La Virgen del Carmen, luz y guía para el cristiano

+ Mons. Antonio Dorado Soto. Obispo de Málaga, España

 

17 de julio de 2005

María nos enseña con su vida que la calidad evangélica de una persona no depende de su alcurnia, de sus estudios ni de su dinero, sino de su entrega generosa a Dios y al hombre.

La religiosidad popular, que Pablo VI prefería denominar "piedad popular", está expuesta a deformaciones y "se queda frecuentemente a un nivel de manifestaciones culturales, sin llegar a una verdadera adhesión de fe". Pero también tiene importantes valores, añadía el mismo Papa, en los que debemos profundizar. Entre otros, refleja la sed de Dios que hay en el corazón del hombre, impulsa a la generosidad y al sacrificio hasta el heroísmo y enseña el sentido de algunos atributos divinos como la providencia, la cercanía amorosa de Dios y su paternidad (EN 48). 

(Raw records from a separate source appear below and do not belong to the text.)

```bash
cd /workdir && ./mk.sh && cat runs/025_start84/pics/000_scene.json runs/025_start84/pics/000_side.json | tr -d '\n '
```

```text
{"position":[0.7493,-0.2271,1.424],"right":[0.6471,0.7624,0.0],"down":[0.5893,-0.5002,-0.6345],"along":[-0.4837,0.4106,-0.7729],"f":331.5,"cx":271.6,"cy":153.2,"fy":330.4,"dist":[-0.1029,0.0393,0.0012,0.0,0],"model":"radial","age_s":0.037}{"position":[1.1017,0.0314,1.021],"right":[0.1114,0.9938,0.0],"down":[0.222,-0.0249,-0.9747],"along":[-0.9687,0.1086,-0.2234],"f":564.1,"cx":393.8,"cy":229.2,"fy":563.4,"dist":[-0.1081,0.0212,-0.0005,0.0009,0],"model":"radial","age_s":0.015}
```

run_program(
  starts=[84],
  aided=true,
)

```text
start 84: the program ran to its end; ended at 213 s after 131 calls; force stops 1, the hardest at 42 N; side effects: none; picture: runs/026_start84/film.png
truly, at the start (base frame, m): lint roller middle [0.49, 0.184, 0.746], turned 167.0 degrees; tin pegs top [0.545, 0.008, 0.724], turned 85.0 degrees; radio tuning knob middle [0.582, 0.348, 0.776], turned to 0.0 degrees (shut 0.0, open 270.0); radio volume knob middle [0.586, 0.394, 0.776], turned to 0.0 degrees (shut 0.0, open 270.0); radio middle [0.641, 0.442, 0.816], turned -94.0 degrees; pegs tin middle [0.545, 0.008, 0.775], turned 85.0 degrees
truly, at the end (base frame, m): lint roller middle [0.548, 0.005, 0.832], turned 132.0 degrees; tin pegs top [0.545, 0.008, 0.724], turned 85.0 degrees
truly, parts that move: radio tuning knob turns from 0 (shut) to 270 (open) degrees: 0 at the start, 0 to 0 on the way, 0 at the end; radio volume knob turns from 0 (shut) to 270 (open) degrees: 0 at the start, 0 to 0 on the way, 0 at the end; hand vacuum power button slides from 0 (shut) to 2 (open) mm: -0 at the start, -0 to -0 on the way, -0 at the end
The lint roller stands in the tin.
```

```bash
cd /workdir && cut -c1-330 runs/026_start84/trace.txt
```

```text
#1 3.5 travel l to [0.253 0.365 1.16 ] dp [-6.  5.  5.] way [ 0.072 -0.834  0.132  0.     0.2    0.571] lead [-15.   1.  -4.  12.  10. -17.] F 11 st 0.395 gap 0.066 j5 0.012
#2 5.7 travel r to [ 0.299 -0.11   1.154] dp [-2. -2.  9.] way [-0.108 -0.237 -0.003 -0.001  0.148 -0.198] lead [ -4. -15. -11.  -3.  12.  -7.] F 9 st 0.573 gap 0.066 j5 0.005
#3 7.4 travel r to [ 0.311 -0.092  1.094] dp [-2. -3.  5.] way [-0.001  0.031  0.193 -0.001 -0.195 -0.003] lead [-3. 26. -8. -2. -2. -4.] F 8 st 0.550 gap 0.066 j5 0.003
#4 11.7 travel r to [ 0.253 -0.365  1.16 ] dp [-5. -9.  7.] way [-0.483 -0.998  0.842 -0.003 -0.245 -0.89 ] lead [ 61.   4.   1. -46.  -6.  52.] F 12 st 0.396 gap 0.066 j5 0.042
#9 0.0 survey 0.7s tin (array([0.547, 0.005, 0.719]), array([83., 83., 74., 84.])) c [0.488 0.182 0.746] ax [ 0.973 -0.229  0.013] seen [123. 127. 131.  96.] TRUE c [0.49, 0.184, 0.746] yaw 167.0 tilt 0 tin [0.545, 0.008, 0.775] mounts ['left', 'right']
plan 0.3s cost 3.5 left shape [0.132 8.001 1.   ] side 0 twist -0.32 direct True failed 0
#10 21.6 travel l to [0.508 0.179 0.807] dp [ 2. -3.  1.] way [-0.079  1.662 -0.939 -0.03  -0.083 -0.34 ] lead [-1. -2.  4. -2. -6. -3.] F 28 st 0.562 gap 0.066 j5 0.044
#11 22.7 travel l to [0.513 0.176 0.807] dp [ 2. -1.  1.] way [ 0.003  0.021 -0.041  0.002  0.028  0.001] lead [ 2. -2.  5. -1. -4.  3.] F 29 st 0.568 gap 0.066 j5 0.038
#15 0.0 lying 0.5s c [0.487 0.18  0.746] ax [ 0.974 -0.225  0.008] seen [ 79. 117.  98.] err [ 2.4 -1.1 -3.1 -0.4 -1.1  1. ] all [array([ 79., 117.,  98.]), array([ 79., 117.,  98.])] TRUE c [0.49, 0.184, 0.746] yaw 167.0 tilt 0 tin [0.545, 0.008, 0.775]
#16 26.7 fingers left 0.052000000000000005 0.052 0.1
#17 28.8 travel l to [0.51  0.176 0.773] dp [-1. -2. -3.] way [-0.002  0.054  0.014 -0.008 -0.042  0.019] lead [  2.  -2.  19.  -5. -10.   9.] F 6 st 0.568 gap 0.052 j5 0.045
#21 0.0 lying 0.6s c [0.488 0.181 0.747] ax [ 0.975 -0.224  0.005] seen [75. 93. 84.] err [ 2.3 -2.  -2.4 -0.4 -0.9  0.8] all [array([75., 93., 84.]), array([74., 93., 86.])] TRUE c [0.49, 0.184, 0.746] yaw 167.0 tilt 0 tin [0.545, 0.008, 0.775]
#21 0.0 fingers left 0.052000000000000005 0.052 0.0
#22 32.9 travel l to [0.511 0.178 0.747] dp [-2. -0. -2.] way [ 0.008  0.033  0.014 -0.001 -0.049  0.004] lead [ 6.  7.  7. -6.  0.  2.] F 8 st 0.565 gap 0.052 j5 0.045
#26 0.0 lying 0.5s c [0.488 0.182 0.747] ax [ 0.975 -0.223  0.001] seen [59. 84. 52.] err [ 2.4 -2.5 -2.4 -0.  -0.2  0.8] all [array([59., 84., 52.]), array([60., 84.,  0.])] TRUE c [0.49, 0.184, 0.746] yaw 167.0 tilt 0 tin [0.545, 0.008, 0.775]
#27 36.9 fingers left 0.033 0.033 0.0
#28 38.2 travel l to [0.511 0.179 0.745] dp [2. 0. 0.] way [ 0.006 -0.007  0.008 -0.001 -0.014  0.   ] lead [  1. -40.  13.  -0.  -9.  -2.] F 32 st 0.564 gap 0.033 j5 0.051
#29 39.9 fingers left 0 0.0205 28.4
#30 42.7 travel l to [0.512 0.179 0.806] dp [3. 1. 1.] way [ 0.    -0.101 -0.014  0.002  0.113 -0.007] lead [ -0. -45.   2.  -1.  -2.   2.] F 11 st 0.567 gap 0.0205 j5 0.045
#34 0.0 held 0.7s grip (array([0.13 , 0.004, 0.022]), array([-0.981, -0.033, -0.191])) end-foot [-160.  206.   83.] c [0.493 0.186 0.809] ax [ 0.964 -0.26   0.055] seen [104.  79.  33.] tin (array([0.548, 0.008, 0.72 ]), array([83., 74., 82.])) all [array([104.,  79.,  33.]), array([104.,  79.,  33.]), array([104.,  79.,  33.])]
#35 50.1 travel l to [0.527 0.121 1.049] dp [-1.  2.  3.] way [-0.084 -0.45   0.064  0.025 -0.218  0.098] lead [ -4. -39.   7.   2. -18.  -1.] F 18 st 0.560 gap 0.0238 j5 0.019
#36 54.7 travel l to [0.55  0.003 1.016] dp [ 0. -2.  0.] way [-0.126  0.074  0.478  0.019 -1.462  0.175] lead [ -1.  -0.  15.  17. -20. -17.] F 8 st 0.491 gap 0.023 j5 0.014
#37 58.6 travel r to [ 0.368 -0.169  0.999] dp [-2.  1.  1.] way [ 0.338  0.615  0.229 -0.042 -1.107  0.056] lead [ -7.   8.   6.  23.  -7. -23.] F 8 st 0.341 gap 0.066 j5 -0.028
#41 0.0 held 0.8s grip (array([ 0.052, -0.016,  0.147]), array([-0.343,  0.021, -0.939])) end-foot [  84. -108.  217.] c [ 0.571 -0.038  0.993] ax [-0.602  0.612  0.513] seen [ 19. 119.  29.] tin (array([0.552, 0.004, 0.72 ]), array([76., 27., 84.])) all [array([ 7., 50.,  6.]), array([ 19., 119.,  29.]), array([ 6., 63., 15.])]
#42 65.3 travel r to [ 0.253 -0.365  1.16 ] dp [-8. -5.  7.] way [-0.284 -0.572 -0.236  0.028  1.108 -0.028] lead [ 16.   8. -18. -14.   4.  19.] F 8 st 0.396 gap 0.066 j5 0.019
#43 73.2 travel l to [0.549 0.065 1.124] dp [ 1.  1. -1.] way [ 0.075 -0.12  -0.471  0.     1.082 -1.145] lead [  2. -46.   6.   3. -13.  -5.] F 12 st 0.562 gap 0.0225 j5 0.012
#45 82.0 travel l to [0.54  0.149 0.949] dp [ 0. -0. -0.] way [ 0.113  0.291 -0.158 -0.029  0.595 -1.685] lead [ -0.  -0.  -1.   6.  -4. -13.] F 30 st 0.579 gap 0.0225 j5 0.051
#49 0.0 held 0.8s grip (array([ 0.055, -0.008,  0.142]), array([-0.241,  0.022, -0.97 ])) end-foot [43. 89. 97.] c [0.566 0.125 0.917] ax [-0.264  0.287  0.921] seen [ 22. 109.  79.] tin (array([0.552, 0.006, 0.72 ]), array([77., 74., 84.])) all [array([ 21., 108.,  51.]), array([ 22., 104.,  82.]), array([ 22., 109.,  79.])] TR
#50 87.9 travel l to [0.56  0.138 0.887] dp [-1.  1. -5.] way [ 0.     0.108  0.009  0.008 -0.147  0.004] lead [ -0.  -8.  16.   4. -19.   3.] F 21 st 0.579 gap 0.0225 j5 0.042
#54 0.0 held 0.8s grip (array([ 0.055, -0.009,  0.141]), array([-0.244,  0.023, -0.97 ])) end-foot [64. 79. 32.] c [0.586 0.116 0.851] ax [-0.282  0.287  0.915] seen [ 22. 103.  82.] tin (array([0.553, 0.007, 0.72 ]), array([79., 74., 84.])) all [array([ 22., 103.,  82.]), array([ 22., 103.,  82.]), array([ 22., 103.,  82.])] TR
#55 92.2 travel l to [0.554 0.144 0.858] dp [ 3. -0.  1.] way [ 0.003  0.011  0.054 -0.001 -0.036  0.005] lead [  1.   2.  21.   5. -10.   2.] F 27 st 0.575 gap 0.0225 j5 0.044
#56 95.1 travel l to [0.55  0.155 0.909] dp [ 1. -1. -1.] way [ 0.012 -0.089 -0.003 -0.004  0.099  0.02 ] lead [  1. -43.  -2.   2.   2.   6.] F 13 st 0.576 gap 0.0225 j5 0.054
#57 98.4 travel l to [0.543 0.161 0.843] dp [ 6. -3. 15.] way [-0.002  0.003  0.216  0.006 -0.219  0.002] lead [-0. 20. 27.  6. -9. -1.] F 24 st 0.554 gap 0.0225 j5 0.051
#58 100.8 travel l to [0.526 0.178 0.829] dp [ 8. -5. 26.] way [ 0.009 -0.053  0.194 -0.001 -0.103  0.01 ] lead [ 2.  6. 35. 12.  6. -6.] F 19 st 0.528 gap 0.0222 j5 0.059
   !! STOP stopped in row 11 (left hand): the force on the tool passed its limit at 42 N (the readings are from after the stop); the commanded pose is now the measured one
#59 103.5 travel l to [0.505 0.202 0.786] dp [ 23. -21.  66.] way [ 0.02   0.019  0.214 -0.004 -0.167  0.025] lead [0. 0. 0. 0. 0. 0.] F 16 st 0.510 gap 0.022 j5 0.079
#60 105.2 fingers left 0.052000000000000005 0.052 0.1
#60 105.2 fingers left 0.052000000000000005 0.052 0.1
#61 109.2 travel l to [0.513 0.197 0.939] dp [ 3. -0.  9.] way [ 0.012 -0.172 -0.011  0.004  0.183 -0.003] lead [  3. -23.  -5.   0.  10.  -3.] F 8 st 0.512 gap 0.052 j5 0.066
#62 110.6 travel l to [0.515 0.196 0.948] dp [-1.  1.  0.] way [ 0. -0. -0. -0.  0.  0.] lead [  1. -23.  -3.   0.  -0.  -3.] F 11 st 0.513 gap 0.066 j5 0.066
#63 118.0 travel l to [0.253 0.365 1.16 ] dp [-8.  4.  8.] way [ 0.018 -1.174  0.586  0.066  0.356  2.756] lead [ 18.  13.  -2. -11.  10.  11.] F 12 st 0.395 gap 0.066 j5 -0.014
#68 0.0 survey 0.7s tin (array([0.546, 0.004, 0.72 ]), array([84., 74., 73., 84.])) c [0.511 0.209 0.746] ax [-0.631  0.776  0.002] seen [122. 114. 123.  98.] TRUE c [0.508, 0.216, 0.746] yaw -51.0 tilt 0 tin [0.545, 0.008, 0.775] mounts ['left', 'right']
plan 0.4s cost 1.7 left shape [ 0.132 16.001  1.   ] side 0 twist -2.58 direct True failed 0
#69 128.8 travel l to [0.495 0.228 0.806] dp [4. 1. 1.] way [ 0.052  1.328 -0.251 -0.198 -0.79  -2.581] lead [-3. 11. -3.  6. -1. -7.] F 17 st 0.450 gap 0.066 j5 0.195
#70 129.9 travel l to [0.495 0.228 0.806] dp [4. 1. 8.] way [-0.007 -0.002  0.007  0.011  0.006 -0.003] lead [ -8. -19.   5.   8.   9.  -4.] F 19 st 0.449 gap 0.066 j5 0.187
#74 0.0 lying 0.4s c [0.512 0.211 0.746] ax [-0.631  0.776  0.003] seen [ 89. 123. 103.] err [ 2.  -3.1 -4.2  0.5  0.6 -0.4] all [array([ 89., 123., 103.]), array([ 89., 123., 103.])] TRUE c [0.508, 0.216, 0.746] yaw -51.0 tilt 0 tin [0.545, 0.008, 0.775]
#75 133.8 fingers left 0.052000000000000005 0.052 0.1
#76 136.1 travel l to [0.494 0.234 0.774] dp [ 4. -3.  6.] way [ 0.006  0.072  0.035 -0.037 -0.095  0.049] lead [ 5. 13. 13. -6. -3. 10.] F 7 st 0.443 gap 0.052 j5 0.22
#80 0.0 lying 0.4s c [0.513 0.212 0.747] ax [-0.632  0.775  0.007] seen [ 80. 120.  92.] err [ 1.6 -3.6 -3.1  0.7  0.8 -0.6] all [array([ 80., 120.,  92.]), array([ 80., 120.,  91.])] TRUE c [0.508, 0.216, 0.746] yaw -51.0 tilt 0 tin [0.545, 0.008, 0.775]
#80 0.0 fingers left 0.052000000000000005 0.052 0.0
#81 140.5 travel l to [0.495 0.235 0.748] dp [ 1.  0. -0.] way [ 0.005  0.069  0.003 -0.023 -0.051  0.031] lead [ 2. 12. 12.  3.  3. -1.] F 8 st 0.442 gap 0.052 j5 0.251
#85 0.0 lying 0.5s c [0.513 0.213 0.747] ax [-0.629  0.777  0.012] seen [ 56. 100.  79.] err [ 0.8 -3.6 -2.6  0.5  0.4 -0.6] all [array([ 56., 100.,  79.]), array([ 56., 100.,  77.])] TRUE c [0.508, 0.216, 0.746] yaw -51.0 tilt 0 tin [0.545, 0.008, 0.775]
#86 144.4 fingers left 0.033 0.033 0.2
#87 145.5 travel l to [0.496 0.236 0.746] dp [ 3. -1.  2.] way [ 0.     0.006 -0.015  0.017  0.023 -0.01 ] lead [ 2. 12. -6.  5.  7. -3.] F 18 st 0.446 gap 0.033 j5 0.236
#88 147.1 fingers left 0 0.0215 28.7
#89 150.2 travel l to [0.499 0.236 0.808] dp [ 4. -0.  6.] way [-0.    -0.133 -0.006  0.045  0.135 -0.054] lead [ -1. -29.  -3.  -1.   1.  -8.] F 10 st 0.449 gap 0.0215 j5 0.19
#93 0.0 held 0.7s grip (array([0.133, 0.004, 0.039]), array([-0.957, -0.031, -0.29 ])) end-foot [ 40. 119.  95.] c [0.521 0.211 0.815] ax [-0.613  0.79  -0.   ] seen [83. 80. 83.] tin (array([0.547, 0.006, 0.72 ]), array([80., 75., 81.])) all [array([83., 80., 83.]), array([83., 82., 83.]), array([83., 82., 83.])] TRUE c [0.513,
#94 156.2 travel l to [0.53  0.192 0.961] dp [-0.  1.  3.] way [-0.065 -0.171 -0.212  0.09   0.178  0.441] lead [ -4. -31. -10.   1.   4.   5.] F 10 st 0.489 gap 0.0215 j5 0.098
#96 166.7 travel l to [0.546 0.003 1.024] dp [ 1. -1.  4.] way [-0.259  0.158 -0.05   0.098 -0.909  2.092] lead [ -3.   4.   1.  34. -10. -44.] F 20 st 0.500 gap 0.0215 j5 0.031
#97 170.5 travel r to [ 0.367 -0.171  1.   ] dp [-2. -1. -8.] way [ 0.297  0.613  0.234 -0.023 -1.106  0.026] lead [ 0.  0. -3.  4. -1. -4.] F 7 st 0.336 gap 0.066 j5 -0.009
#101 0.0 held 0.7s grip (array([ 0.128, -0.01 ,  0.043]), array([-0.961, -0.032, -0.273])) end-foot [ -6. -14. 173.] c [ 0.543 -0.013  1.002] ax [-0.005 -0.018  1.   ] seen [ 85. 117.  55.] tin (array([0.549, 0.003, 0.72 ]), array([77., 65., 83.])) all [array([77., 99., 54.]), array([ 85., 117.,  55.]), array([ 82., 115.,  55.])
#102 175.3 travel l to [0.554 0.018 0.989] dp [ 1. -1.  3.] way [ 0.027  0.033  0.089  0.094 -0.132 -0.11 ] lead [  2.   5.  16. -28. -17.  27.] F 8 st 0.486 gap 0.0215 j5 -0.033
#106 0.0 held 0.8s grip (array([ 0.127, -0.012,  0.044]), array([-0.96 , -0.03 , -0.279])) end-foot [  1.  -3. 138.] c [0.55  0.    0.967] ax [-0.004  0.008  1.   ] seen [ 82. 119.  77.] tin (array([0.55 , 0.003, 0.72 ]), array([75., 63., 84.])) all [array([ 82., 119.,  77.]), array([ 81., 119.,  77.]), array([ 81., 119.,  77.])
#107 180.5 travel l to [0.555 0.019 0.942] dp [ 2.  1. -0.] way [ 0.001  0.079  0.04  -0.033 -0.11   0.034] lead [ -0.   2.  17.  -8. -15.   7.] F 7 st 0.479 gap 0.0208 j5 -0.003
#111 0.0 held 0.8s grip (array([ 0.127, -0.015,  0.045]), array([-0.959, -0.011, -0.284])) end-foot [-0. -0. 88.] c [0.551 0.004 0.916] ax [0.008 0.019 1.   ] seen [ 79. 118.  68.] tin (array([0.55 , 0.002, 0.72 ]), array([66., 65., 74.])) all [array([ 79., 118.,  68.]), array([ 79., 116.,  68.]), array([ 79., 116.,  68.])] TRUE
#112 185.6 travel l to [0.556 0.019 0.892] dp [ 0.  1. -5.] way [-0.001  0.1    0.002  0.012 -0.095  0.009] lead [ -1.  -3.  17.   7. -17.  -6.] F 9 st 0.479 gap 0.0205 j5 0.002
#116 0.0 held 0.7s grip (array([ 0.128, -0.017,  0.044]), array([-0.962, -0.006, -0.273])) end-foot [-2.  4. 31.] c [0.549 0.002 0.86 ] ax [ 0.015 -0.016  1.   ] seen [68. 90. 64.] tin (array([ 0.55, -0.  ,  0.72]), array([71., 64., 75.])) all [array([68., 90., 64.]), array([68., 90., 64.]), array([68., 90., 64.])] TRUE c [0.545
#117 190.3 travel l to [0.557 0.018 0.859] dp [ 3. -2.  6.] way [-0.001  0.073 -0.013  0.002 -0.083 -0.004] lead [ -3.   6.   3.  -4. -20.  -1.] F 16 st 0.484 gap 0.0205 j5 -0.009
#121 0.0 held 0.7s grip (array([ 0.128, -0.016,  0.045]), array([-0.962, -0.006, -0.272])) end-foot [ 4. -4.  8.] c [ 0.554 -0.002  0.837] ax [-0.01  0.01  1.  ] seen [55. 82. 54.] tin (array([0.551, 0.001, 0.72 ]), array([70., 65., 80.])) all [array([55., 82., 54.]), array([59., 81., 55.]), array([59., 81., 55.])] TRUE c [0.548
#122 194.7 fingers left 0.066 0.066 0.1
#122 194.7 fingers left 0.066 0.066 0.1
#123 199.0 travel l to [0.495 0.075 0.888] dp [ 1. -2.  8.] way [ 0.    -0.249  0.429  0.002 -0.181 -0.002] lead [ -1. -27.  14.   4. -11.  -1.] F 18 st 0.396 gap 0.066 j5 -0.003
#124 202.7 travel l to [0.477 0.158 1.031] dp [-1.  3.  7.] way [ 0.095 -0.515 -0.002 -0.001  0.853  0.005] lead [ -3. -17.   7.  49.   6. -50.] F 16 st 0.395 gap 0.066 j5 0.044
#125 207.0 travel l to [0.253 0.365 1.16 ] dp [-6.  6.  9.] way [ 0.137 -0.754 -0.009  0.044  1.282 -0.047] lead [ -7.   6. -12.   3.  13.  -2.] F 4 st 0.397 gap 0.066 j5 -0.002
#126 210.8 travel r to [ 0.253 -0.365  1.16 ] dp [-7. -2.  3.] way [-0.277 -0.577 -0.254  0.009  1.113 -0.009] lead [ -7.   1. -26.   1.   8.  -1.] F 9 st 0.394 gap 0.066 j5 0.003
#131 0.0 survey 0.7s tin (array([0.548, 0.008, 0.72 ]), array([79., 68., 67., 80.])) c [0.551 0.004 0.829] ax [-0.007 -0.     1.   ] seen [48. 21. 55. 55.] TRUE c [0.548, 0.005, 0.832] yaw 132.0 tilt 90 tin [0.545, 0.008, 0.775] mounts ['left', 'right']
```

Conviene que recordemos esta enseñanza cuando nuestras parroquias de la costa y varias del interior celebran diversos actos en honor de Nuestra Señora del Carmen. El pueblo tiene necesidad de símbolos y de ritos y se vuelca con la Virgen. Es muy difícil saber qué es lo que mueve a cada uno cuando la acompaña en una procesión, le ofrece una vela o le entrega un ramo de flores. 

Seguramente son expresiones de una fe y de un amor inefables, que brotan del corazón estremecido de sus hijos, porque estas virtudes están más arraigados en ellos de lo que podría parecer a una mirada superficial. Sin embargo, este respeto no significa que nos tengamos que dar por satisfechos con lo que se hace o quedarnos en la belleza de las formas. Éstas constituyen también una oportunidad excelente para impartir esa catequesis que purifica los conocimientos y lleva a vivir con hondura el Evangelio. 

En nuestro Plan Pastoral Diocesano se afirma que "la religiosidad popular es una plataforma privilegiada, las más de las veces, para lo que se ha llamado evangelizar y catequizar". 

Y en el deseo de alentar en cada comunidad y en cada miembro la caridad y la cercanía a los pobres, la Virgen constituye un testimonio precioso. A la hora de elegir una madre para su Hijo, Dios eligió a esta sencilla hija del pueblo, esposa de un artesano y ama de casa sin más. Conoció lo que es una vida precaria tanto en el nacimiento como en la crianza de su hijo y la necesidad de exiliarse de su tierra para mantenerle en vida. 

Es verdad que las condiciones sociales han cambiado mucho en dos mil años de historia, pues se ha pasado de una existencia campesina a la concentración en grandes ciudades. Pero María nos enseña con su vida que la calidad evangélica de una persona no depende de su alcurnia, de sus estudios ni de su dinero, sino de su entrega generosa a Dios y al hombre. Lo que la hizo grande de verdad y la convirtió en una bendición de Dios para todos los que la veneramos como Madre, fue su fe en Dios y su obediencia a la misión recibida. 

Por eso es un signo de esperanza y una invitación a la santidad cristiana para sus hijos. Para los padres que gastan su vida entera en la entrega silenciosa a los suyos; para esas mujeres inmigrantes que se han tenido que exiliar y trabajan entre nosotros; para la persona, hombre o mujer, que renuncia a prosperar en la empresa con el fin de disponer de más tiempo para atender a sus hijos pequeños; para miles de hombres y mujeres de nuestras parroquias, esa gente sencilla y generosa que celebra con alegría la misa del domingo y entrega lo mejor de sí misma a su familia, a sus vecinos y en los diferentes servicios parroquiales.